La sua maschera da supereroe è una coltre di ghiaccio dietro la quale si celano lo spessore e il talento di chi fa ancora la differenza. “Ma si poteva fare anche meglio, purtroppo abbiamo dovuto cambiare le gomme troppo presto” perché per Iceman fa tutto parte di una straordinaria normalità, non c’è autocompiacimento per aver gestito quasi per tutto il GP un treno di gomme medie, ma il rammarico per non essere arrivato più in alto.
Il terzo eroe di giornata è l’uomo invisibile, il russo de Roma, il vendicatore (di se stesso) Daniil Kvyat.

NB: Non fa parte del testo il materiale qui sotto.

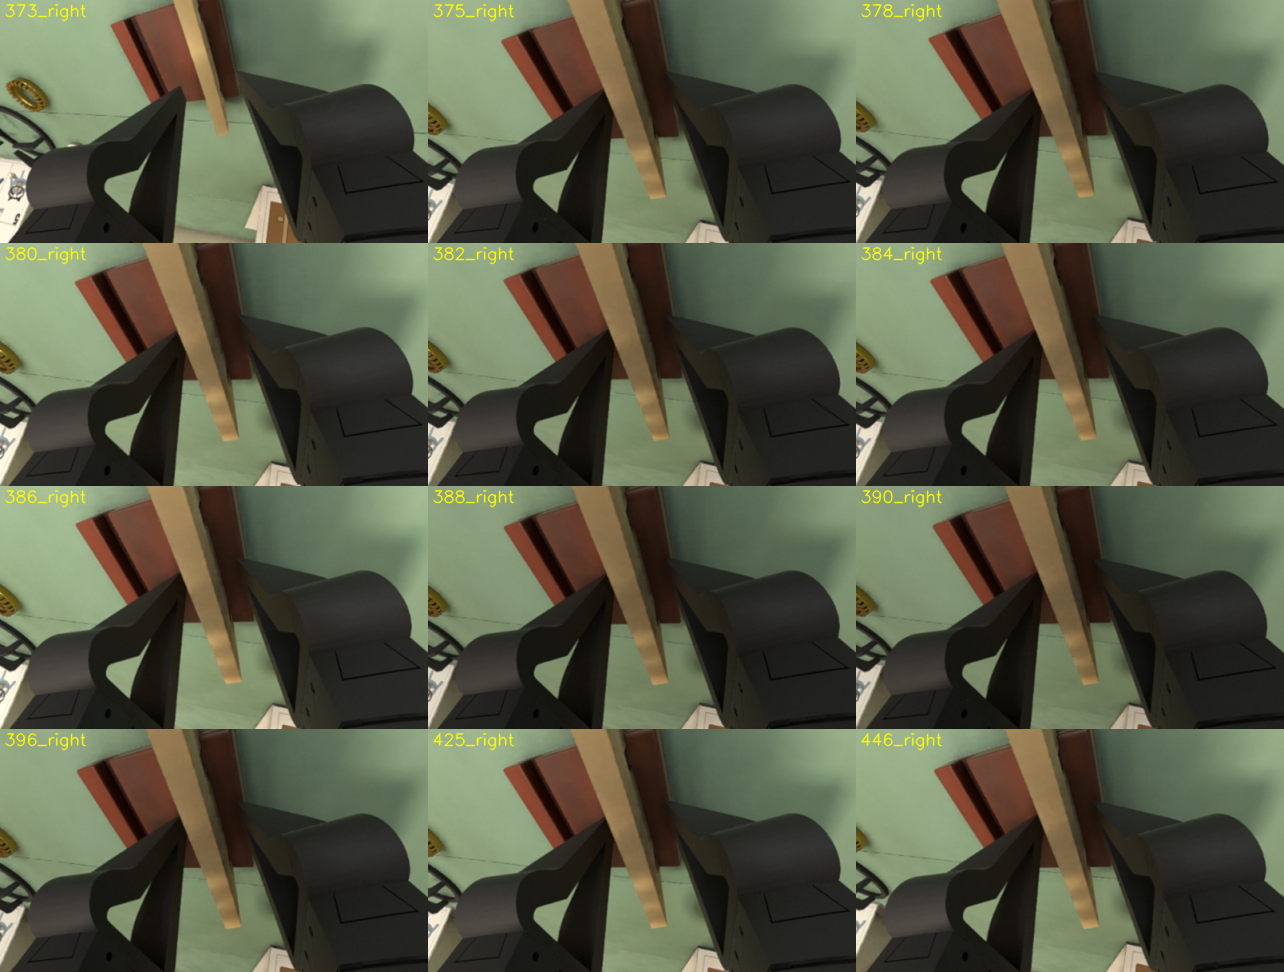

Invisibile agli occhi della cinica Red Bull, che lo ingaggia e silura a proprio piacimento dal 2016 ad oggi, una storia tormentata fatta di alti e bassi, di cadute e ritorni, di promozioni e retrocessioni. Ciò che non ti uccide ti rende più forte, e a soli ventiquattro anni Kvyat sembrava un reduce di guerra condannato a tracannare whisky e a giocare a biliardo come nelle peggiori pellicole americane, se solo non gli fosse stata data l’opportunità di farsi giustizia da se. E a Melbourne, in quella che è una vera e propria azione di forza, ci mette tutto: classe, testa, velocità, cattiveria. Kvyat ha preso solo un punticino, ma il decimo posto suona come la più dolce delle rivincite.
Il russo ha stretto i denti e lottato tutta la gara contro Gasly, ha permesso alla piccola Toro Rosso di chiudere davanti alla casa madre Red Bull, ha fermato i bibitari importanti sotto lo sguardo impassibile di Helmut Marko. Chissà cosa avrà pensato in quegli istanti, lui, l’invisibile diventato Vendicatore. Avrà staccato le cuffie e si sarà isolato – non sia mai fosse arrivato un team order trasversale – perché nella vita può capitare di essere invisibili, ma fessi proprio no. Hero. Just for one day. Ma è stato un grande giorno.